Sometimes the whole social networking phenomena still manages to surprise me. Last week was DemoCamp6, put on by my friend and neighbour David Crow. I missed it due to a bad head cold, but emailed him on Saturday to get some information and he sent the info with the comment “Sorry I missed you at DemoCamp, I had a bad day (a very bad day).” I figured that his “bad day” was just logistics problems with DemoCamp, but found out differently when I read his blog yesterday about how he had a heart attack while setting up for DemoCamp. I immediately emailed him to say that reading about it in his blog was weird (to say the least), and he responded “Welcome to web 2.0… it seemed like a perfectly useful way to diseminate the information.” My best wishes are with Dave, and I’ll pop upstairs to see him as soon as my cold is gone, but I have to admit that reading about it in his blog makes me laugh — he even has shots of his angiogram on Flickr.

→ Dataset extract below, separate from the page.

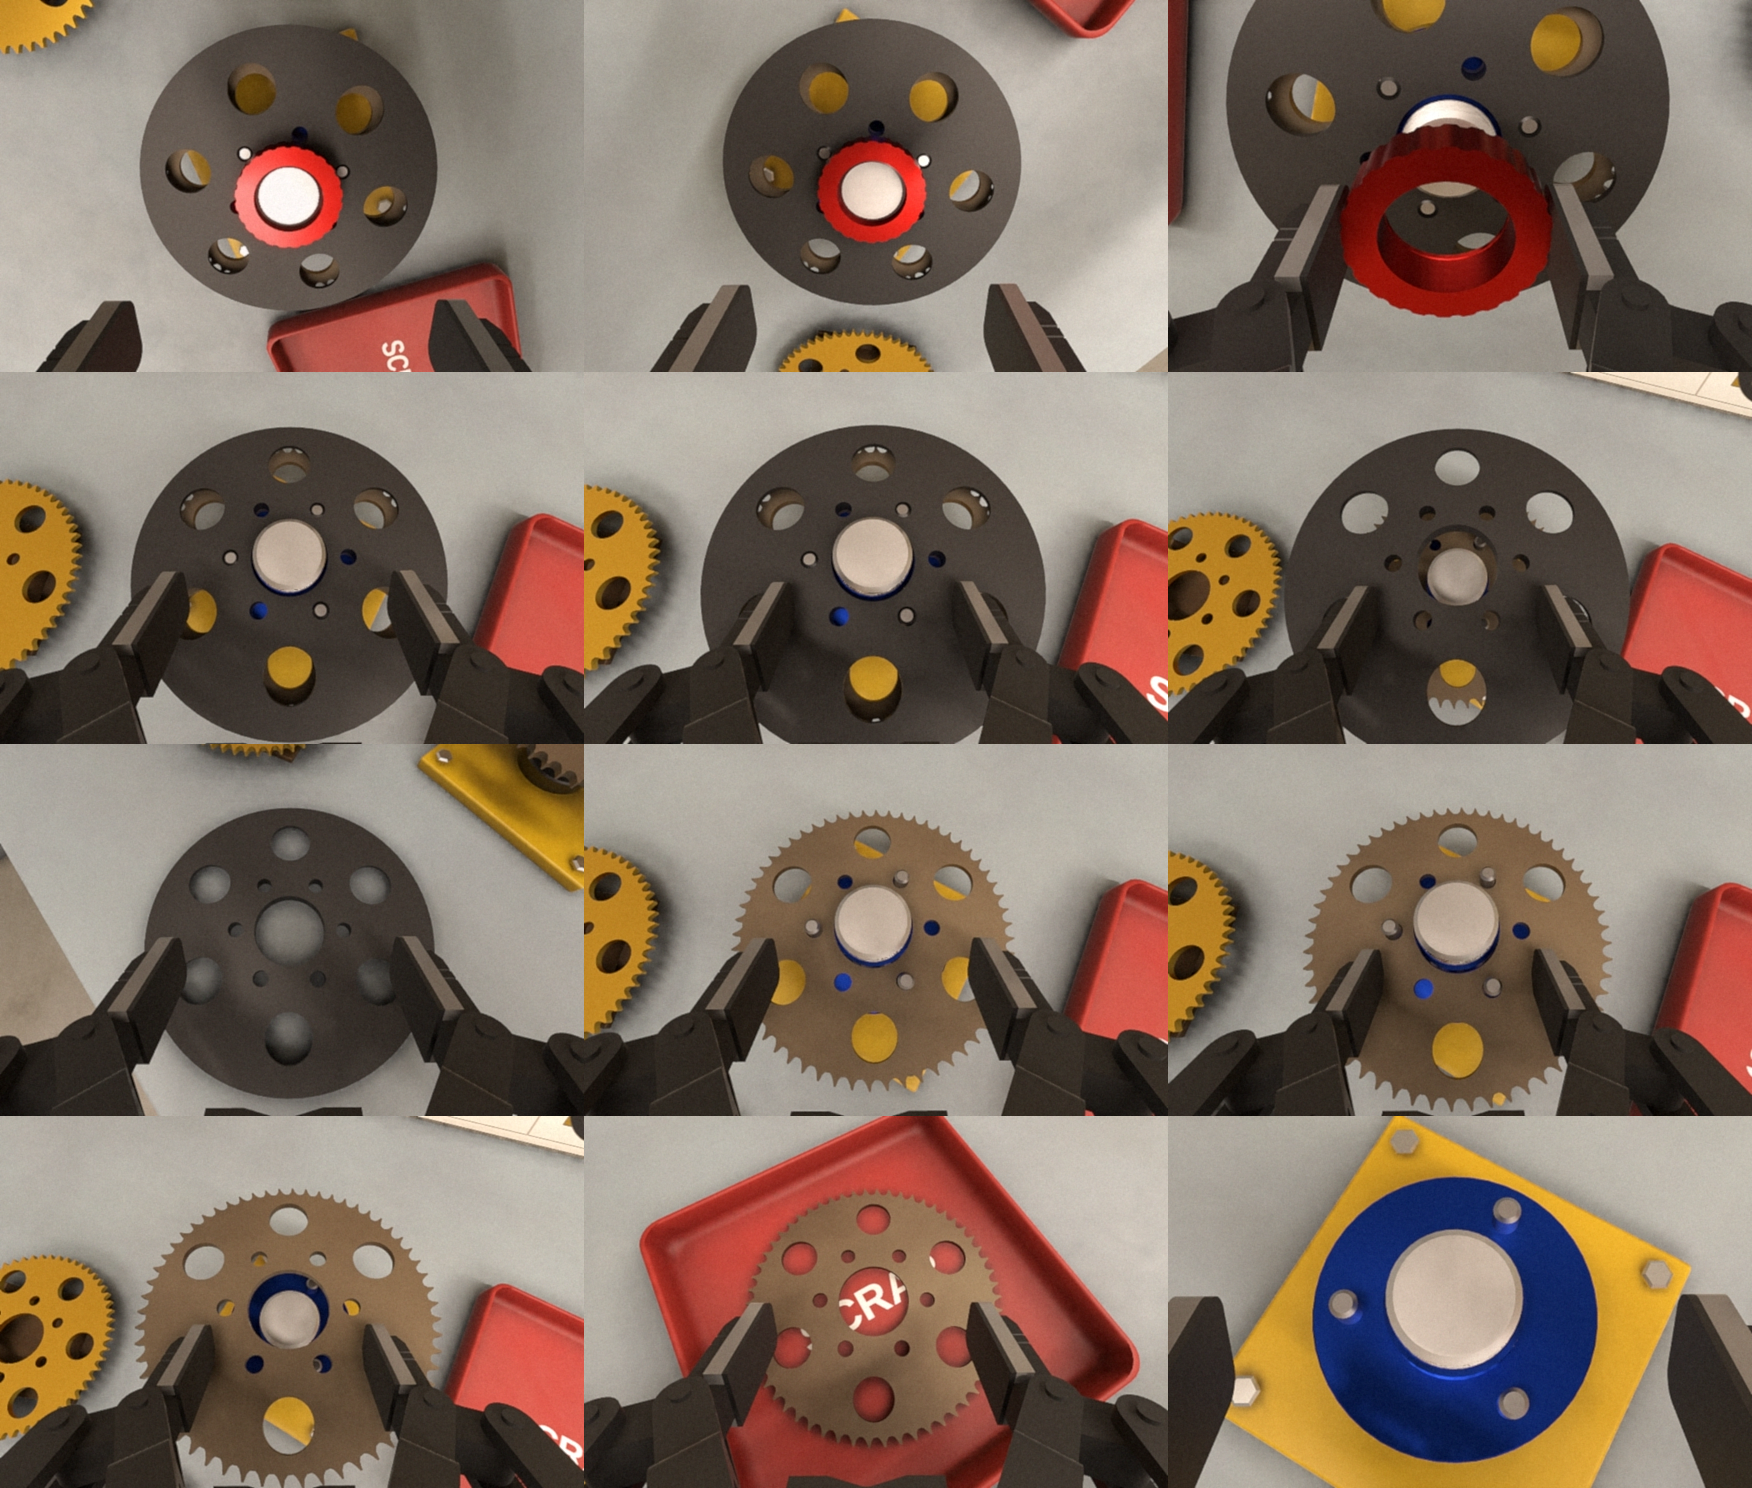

On a separate social networking note, thanks to all of you who left comments for my 83-year-old blogging mom on her birthday last week. Some friends and family, but lots of complete strangers who just read about it here and decide to make her day. She declared it “amazing”. It’s not too late to go over there and leave a happy birthday comment if you’re so inclined.
My last surprise came from Assaf of co.mments, a free conversation-tracking service that I mentioned last week. He added a comment to my post thanking me for the link, and I commented back that I had found that the service didn’t work with https URLs. Less than eight hours later, he responded that he could do that, and an hour after that, tracking of https URLs became part of co.mments. Now that’s Web 2.0!
Thanks again 🙂
To me, being able to release a feature in under an hour is just proof of the design choices I took with co.mments. I need to find the time to blog about them in more detail.